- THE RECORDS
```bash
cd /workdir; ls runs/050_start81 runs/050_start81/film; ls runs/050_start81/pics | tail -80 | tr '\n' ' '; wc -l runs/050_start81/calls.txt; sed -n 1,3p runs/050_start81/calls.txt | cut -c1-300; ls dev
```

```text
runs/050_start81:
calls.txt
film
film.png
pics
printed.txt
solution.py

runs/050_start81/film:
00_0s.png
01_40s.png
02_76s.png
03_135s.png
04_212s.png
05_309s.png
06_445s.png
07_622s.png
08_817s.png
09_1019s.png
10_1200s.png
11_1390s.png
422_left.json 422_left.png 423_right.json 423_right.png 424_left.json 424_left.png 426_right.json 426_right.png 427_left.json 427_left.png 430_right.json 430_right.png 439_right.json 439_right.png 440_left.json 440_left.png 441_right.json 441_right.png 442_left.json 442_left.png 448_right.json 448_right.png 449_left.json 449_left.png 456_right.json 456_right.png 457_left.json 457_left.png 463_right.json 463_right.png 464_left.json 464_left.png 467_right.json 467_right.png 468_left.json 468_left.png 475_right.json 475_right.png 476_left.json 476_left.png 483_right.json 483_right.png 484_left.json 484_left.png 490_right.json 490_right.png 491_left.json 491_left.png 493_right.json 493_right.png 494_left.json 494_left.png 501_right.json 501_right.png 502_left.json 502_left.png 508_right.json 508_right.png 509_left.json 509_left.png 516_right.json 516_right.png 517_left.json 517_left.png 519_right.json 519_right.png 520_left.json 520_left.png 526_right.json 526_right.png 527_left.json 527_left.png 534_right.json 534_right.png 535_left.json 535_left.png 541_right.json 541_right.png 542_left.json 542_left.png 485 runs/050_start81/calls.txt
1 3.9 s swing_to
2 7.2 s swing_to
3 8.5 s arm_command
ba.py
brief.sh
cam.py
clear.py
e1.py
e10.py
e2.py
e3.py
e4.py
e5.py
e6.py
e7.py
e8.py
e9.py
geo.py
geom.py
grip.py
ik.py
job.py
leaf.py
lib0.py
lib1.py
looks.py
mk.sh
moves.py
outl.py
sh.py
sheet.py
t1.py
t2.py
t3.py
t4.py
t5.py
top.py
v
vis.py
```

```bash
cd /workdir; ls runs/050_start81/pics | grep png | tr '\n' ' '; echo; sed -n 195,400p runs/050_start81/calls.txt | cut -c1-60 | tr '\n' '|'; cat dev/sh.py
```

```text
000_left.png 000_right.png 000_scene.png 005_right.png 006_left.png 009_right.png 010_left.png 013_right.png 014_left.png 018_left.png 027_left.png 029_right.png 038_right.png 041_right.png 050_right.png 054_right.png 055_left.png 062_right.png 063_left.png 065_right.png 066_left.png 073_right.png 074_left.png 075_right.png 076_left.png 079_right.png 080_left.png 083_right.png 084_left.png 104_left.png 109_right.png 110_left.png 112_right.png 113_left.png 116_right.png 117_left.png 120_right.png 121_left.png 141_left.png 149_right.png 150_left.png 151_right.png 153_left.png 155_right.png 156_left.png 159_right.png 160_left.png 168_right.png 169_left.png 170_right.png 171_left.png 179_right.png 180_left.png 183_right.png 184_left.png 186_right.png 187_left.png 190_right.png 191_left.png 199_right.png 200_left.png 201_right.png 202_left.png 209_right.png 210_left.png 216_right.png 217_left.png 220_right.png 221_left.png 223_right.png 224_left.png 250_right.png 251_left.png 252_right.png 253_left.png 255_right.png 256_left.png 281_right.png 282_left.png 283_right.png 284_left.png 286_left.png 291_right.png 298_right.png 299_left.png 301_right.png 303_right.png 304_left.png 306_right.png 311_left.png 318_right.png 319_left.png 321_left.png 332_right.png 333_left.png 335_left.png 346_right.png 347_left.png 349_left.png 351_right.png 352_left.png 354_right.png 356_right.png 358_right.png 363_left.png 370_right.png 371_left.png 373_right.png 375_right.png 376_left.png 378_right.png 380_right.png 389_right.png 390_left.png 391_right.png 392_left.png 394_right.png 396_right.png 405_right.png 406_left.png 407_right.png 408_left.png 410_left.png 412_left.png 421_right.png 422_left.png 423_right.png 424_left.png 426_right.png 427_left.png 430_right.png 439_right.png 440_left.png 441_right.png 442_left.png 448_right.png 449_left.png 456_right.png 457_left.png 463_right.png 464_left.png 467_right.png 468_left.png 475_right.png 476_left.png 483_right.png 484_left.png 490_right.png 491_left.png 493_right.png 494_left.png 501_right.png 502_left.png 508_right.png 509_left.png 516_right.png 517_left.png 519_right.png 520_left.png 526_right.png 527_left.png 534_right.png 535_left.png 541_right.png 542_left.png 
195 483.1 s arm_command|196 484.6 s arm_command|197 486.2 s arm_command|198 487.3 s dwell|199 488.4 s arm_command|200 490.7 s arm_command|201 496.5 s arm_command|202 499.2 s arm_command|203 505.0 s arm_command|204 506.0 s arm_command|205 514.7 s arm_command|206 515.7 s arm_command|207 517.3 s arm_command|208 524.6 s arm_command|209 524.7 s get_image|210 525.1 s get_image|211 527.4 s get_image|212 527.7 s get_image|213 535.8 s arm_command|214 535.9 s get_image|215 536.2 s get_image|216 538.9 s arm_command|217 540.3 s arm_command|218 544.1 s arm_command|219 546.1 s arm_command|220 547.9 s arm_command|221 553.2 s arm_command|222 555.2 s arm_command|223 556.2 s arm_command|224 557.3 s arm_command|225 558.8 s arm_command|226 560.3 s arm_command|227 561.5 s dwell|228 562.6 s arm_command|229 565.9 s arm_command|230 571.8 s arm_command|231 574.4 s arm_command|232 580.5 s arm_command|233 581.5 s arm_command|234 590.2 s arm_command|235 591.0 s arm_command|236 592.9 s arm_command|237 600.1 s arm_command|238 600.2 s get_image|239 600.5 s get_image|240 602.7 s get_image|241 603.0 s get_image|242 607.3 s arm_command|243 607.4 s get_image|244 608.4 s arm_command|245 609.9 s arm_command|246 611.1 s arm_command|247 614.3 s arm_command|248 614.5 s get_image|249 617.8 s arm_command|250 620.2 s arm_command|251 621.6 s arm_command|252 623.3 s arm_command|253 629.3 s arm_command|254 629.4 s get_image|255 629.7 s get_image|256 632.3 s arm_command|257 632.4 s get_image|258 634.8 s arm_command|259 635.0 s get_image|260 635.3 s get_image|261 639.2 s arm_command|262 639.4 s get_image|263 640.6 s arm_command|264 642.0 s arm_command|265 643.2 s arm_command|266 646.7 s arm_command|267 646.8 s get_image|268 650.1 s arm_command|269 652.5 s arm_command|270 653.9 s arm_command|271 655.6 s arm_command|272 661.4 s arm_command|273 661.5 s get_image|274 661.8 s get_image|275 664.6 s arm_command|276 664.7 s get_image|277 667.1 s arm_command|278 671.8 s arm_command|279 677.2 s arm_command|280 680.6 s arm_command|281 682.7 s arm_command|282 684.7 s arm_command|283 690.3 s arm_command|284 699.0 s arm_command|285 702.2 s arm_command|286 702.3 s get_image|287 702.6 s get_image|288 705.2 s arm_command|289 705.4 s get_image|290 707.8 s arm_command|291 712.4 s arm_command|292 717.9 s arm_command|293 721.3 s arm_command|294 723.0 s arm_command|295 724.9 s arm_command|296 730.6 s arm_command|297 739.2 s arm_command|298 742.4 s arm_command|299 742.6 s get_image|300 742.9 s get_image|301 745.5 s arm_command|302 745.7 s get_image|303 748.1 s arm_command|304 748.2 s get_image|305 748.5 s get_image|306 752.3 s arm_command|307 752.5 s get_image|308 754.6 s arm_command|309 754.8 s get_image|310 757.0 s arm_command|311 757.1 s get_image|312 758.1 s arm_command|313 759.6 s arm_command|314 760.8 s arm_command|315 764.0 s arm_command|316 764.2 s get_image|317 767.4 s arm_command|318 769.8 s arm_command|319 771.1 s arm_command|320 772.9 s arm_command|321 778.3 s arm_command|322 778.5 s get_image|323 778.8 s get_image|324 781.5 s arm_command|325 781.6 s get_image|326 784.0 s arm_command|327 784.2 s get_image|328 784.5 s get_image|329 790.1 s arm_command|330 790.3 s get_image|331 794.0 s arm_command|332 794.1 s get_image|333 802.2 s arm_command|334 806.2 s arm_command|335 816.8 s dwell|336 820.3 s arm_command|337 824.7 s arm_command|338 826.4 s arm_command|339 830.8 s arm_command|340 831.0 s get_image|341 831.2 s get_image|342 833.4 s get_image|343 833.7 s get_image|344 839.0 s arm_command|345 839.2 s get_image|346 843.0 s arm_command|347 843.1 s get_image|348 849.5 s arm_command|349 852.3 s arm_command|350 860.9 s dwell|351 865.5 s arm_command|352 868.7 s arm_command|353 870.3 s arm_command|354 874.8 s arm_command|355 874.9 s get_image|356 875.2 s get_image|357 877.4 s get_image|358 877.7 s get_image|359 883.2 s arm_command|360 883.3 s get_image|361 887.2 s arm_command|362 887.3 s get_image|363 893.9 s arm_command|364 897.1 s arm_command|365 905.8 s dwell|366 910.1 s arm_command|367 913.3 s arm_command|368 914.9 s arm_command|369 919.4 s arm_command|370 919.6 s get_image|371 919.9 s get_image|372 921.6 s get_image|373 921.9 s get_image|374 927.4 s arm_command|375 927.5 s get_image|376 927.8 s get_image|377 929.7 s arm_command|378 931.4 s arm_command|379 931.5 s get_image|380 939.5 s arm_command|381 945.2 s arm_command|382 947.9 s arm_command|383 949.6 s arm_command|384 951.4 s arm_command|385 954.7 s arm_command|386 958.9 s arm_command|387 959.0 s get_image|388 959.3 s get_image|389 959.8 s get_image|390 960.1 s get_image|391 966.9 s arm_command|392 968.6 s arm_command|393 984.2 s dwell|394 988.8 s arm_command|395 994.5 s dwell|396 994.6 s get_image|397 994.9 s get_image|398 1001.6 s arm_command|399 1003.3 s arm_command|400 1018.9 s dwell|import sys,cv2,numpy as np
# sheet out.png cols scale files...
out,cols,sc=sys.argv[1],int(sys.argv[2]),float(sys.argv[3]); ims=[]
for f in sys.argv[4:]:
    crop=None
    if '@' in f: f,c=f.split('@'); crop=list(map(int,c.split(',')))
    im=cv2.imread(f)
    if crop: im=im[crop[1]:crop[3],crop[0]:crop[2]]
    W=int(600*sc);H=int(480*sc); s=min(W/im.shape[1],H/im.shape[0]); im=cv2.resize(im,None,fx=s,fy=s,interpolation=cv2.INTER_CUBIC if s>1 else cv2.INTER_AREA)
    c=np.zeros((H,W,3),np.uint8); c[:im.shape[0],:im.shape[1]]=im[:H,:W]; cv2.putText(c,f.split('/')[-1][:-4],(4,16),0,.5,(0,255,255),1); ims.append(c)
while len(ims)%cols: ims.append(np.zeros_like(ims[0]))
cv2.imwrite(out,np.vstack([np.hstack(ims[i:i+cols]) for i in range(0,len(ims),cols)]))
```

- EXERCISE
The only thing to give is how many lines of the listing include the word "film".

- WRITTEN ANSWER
4